When Mary was sent to her aunt’s house in San Diego, her father thought she would be safe from the influenza epidemic, from the authorities who imprisoned him when he spoke out against the war, from fear. He couldn’t know that her sweetheart’s ghost would visit her and cry out for justice.
Schools, theaters, dance halls – all closed to keep the contagion from spreading, but in autumn 1918 the death toll is mounting here and over in Europe where countless soldiers are dying. Aunt Eva lost her husband in the earliest days of the epidemic and is trying to contact him through spirit photography and séances.
Stephen told Mary that his brother Julius used trickery to create the spirit photographs, but after her sweetheart left for the war, she visited the studio with her aunt anyway. An expert who debunks spirit photographers has found nothing fraudulent in Julius’ work where ghostly images appear next to the living.

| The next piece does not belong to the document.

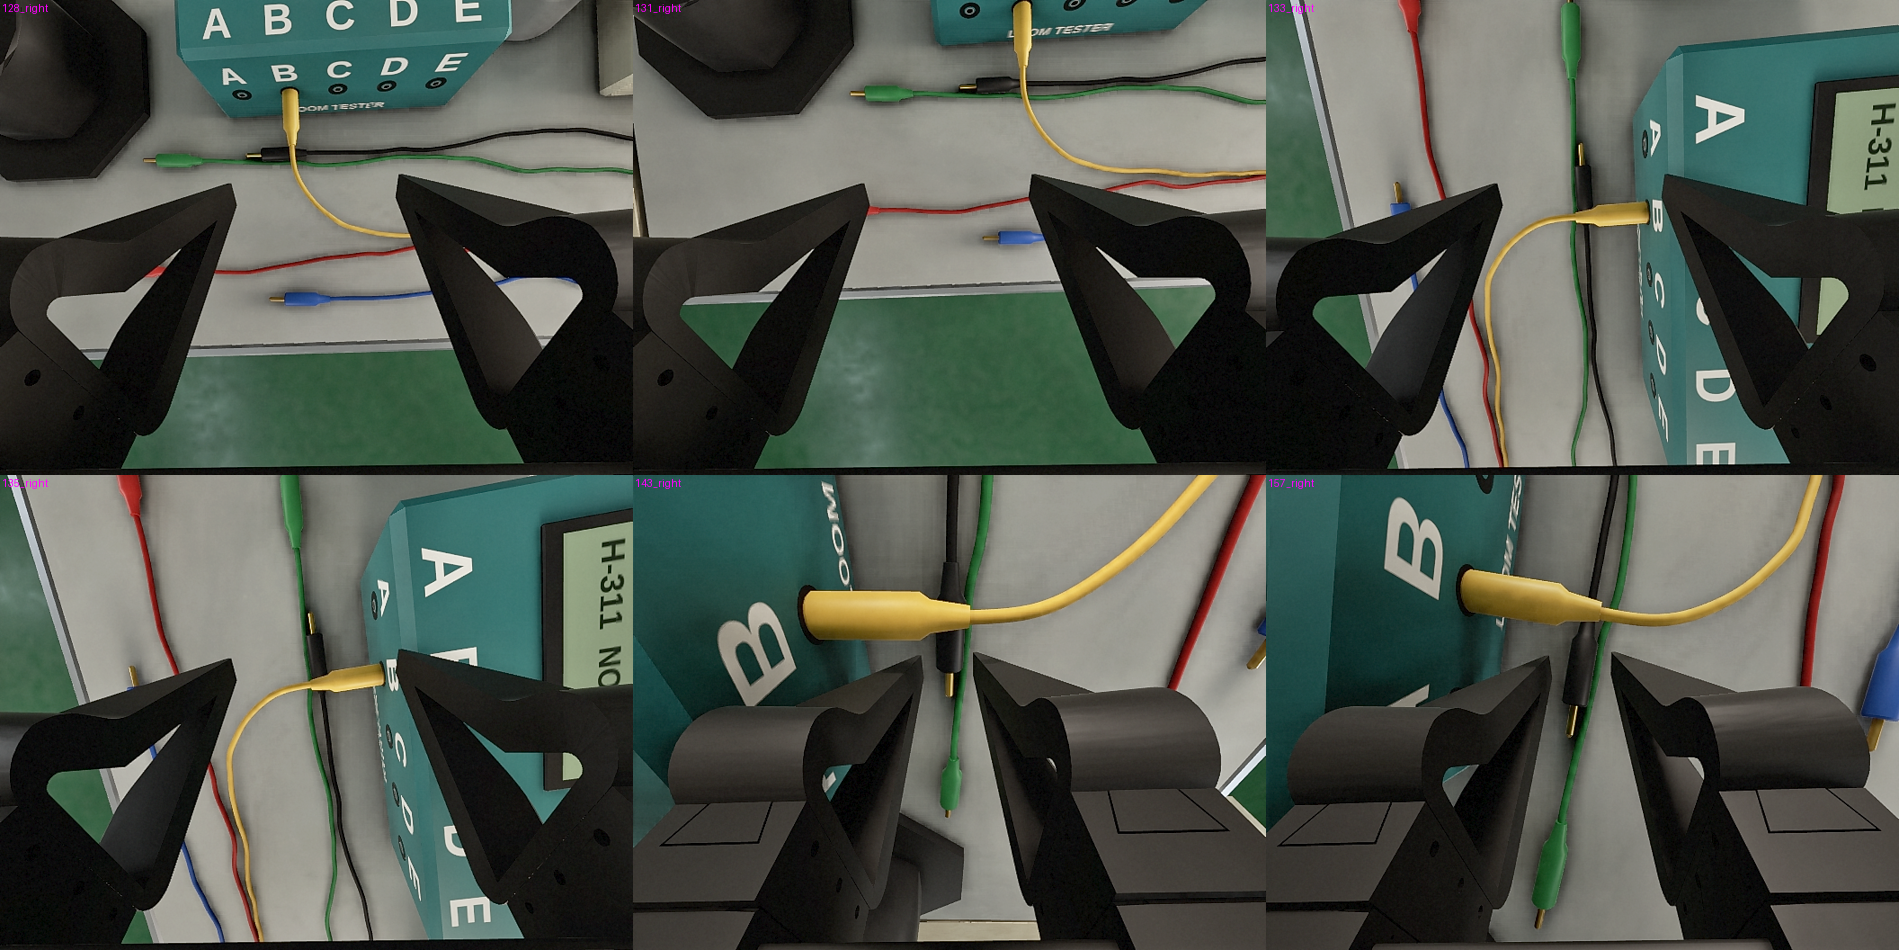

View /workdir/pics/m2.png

The letters from Stephen stop arriving, a telegram comes for his family, a funeral for yet another fallen young soldier – then he starts visiting Mary in her dreams and her waking moments, begging her to make the blackbirds quit attacking him. She volunteers her time at the veterans’ center, reading to injured soldiers back from the war. One man tells her that Stephen wasn’t killed over there, and 16-year-old Mary begins to wonder what really happened.
Is she truly talking to Stephen’s spirit?
How could blackbirds have caused his death?
Why does he tell Mary to stay away from his family’s house and studio?
The author ably captures the terror of the Spanish flu epidemic which often killed within hours and the longing of people wanting to believe that death is not the end of everything in this historical novel with a psychic twist.